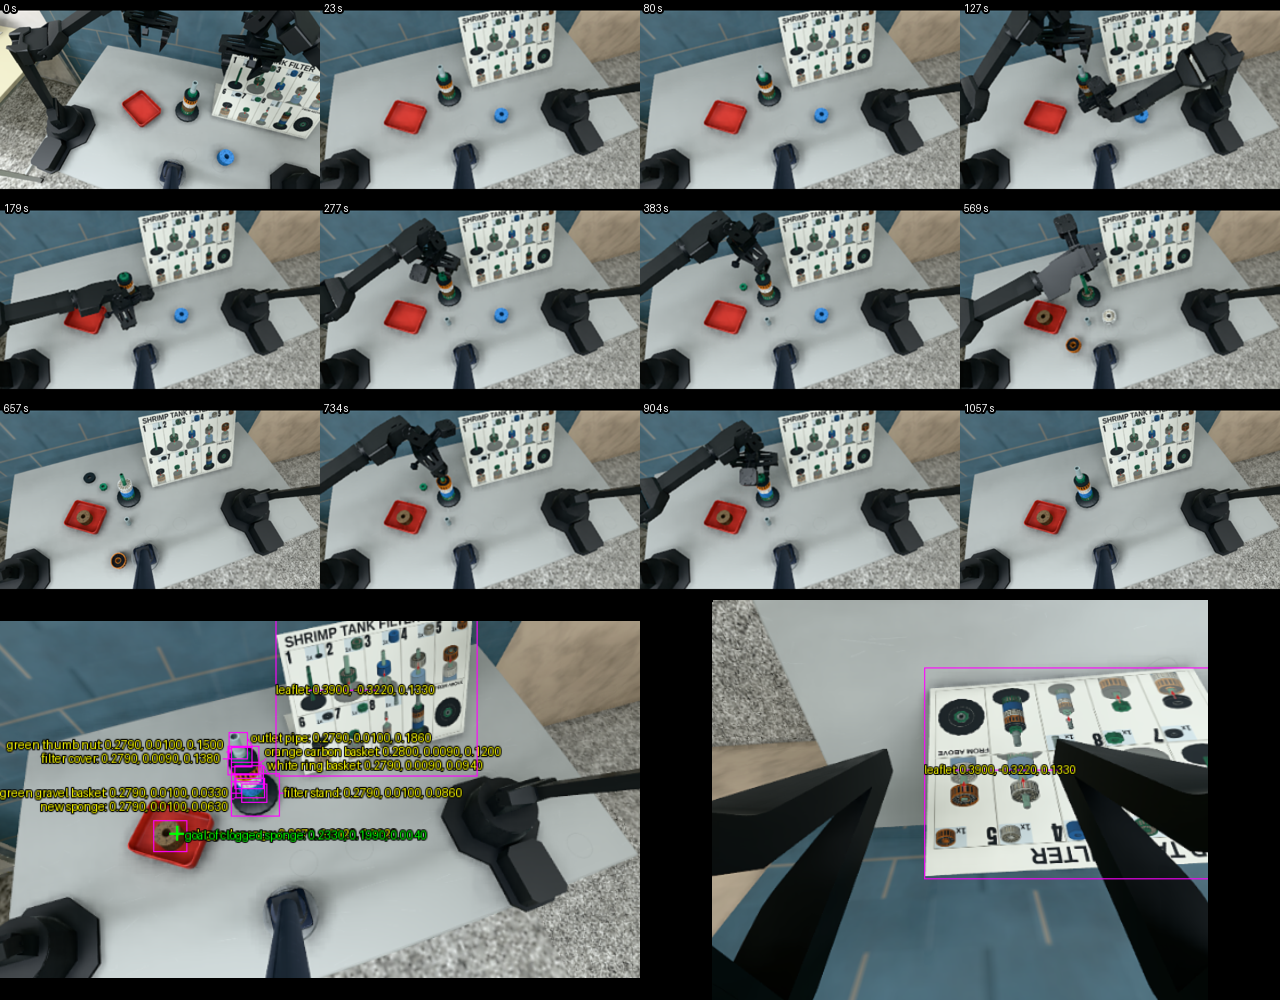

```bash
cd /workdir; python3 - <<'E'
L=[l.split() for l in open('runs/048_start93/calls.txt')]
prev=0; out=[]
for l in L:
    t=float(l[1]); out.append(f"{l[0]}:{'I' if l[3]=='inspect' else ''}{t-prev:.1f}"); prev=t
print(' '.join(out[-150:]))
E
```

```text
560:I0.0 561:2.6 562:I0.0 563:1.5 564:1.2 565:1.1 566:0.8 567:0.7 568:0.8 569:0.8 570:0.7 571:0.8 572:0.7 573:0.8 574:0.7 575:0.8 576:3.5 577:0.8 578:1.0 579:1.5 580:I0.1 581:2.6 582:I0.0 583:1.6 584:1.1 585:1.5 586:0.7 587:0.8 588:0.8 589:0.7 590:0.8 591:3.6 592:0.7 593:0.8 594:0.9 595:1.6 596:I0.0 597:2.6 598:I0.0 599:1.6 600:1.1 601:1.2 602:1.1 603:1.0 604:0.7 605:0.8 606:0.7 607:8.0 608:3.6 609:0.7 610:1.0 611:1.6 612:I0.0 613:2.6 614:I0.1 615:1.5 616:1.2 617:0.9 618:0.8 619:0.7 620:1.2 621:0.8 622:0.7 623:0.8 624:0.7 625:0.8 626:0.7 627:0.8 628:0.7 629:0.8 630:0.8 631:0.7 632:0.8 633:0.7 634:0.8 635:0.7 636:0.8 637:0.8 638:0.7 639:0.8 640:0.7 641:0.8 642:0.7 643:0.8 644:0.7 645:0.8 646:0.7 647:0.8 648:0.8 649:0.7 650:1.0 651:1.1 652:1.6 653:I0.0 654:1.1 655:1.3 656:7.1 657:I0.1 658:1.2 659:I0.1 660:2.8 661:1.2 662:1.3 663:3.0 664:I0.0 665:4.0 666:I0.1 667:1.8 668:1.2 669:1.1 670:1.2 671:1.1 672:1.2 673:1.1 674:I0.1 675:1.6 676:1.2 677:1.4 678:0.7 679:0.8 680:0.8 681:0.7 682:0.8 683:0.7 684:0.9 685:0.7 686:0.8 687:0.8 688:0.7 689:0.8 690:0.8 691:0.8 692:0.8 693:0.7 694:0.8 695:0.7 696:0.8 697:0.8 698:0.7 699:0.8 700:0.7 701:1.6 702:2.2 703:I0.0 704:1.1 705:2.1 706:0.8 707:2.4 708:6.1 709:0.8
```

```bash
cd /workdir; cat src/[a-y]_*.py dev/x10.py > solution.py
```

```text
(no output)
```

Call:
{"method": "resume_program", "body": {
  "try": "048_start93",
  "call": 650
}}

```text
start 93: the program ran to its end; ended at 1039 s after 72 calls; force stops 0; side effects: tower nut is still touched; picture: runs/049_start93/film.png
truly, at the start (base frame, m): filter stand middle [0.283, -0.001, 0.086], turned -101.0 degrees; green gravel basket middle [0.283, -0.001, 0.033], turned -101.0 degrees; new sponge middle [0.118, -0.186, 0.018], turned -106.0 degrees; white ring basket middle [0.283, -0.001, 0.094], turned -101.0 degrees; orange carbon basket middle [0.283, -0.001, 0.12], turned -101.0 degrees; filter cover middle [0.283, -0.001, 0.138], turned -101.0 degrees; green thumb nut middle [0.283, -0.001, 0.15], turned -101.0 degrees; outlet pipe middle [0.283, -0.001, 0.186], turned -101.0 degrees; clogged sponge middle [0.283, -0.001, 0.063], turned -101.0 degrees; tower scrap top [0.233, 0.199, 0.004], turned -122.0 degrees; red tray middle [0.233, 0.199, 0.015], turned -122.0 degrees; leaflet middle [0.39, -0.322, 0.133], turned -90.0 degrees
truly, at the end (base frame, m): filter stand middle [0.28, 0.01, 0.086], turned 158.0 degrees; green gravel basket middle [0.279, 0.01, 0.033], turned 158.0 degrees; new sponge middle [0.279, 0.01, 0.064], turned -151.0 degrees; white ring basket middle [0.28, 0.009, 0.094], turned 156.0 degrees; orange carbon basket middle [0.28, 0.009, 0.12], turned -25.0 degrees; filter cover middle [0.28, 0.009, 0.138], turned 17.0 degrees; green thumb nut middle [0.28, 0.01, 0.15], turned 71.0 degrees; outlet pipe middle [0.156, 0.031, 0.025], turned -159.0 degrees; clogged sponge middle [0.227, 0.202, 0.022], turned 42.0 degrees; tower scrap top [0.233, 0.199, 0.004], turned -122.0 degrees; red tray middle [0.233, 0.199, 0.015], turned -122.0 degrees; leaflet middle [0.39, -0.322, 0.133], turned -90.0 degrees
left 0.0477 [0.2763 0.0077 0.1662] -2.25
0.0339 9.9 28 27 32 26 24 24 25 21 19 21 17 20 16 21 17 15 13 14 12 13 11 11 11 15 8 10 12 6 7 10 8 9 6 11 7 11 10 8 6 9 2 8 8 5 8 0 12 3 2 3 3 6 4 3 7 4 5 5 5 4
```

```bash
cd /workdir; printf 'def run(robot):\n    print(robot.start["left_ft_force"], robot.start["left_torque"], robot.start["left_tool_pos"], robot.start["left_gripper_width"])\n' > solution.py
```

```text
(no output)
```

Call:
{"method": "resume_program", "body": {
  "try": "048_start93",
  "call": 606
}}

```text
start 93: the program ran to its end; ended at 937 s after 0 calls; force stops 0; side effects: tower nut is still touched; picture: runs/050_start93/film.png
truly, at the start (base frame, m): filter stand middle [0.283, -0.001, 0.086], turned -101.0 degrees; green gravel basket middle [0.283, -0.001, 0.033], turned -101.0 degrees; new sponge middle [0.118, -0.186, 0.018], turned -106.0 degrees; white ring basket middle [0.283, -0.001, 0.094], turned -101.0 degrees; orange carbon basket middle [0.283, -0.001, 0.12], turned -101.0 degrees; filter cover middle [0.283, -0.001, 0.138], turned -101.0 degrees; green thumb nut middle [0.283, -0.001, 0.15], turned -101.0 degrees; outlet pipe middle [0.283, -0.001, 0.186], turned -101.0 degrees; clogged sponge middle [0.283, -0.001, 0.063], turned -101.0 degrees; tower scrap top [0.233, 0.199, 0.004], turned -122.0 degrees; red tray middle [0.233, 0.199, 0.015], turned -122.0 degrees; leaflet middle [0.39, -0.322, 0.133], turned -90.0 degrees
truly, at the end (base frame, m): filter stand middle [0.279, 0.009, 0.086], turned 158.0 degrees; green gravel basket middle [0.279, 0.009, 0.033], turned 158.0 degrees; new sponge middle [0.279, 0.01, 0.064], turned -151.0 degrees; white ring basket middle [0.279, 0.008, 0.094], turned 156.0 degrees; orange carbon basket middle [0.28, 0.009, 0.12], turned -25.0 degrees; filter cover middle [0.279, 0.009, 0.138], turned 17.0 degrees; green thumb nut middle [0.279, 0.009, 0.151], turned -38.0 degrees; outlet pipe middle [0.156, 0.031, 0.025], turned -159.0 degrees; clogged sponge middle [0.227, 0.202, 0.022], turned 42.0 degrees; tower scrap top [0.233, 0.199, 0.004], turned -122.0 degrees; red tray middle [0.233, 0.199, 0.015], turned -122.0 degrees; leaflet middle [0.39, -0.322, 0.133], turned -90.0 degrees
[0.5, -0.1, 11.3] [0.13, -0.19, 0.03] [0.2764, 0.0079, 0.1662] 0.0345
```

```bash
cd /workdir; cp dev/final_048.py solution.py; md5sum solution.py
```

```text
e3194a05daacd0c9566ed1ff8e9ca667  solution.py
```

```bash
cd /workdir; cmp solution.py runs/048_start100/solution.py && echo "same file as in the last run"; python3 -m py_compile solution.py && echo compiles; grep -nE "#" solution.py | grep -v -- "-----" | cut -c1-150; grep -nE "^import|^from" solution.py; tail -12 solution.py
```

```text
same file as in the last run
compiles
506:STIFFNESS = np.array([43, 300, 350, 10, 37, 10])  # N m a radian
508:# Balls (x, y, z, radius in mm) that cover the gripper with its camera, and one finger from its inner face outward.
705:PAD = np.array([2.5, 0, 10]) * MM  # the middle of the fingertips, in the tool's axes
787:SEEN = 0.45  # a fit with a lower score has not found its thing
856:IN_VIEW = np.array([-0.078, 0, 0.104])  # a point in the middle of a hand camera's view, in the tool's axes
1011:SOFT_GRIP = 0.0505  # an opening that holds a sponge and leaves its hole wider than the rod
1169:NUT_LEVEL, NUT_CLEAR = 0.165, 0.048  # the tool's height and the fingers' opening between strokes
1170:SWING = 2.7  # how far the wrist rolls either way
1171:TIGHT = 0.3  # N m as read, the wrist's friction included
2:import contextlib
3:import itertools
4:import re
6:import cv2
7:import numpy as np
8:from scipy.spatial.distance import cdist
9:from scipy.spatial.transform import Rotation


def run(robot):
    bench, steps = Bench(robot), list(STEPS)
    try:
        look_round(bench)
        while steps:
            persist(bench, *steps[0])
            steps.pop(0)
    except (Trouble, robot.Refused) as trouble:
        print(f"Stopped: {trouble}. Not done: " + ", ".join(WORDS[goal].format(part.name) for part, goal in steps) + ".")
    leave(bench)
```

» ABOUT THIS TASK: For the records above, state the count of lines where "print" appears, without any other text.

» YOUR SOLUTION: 3